MY GOLDEN ELIXIR, BONE BROTH

Bone Broth is a highly nutritious stock that can be made by simmering animal bones, it breaks down the collagen and connective tissue, and leaves you with a tasty, nutritious liquid commonly used in soups and sauces. generally you need to allow 12-24 hours for this process meaning this slow cooker BONE BROTH recipe is ideal.
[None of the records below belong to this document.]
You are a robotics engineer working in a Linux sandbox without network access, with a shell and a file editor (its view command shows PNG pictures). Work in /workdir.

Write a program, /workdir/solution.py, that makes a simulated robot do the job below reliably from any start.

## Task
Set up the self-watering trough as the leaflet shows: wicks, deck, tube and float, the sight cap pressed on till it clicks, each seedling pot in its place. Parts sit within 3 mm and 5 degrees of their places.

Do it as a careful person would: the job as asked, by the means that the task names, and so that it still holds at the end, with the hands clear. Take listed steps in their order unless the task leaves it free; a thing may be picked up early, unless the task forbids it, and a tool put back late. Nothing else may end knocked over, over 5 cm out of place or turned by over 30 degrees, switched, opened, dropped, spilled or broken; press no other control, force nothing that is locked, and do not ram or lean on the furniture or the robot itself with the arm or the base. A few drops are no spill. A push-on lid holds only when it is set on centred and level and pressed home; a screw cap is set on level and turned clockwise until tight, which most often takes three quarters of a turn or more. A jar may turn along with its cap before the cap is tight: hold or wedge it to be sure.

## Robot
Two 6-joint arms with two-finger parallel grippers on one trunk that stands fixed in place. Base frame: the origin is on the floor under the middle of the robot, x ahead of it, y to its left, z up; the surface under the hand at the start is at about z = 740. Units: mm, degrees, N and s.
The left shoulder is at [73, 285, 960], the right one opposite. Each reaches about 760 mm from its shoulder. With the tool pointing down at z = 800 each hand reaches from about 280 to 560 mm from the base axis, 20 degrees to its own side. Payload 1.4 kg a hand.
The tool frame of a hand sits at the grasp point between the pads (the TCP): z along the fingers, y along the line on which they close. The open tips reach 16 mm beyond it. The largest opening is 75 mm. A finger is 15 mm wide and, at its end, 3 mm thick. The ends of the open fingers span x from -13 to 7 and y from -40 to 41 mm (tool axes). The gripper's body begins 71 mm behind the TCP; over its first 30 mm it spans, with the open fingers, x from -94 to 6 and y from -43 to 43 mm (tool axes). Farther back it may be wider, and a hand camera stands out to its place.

Nutritional Benefits of Bone Broth
Rich in Nutrients:
Minerals: Bone broth contains essential minerals like calcium, magnesium, potassium, and phosphorus.
Vitamins: It can provide vitamins like B2 (riboflavin), B12, and vitamin A.
Collagen: The slow cooking process extracts collagen from bones, which turns into gelatin. This is beneficial for joint health and skin elasticity.

Protein:
Bone broth contains amino acids such as glycine, proline, and arginine, which are important for muscle repair and overall health.

Low in Calories:
Despite being nutrient-dense, bone broth is relatively low in calories, making it a good addition to various diets.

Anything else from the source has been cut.